O levantamento aponta ainda 267 funcionários judiciais em falta, cerca de metade (138) dos quais no norte do país, destacando-se as comarcas do Porto (51) e de Braga (71), com "processos parados por falta de funcionários".

Ainda segundo o SMMP, "cada magistrado gere entre 800 e 1.800 inquéritos", tendo o sindicato destacado o caso de um procurador de Alenquer que acumula 2.700 processos.

O relatório fala ainda da degradação dos edifícios onde funcionam instalações do MP, elencando "infiltrações graves, amianto exposto, instalações elétricas com humidade, gabinetes sem condições mínimas, ausência de salas de inquirição".

"O sistema já não funciona pelo que existe --- funciona apesar do que falta", afirma o SMMP no comunicado.

O sindicato reivindica o "reforço urgente de magistrados e funcionários", exigindo a "atualização dos quadros, formação de 120 novos magistrados, criação dos Departamentos de Investigação e Ação Penal (DIAP) previstos e preenchimento integral dos Tribunais Superiores".

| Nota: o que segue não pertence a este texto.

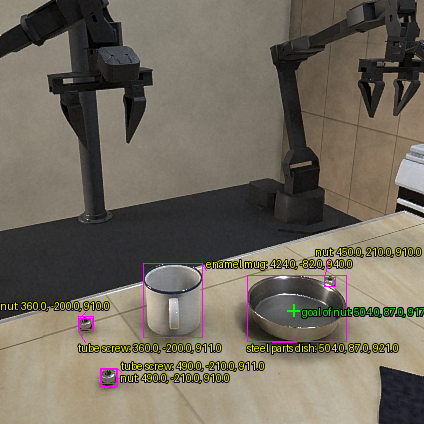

Exige também a revisão dos conteúdos funcionais, revertendo a decisão de 2025 que permitiu a acumulação por um único magistrado de processos de diferentes áreas -- família e menores e trabalho, por exemplo --, eliminando a especialização no MP e aumentando a sobrecarga de trabalho.

Este ponto está na base da discórdia do sindicato com o topo da hierarquia do MP que motiva a greve nacional agendada para sexta-feira, 24 de abril.

O sindicato exige ainda a modernização de meios informáticos e técnicos, a requalificação de edifícios e infraestruturas judiciais e a valorização da carreira, à qual aponta uma "crise de atratividade, 'burnout' generalizado, precarização através dos lugares de auxiliar e progressão bloqueada".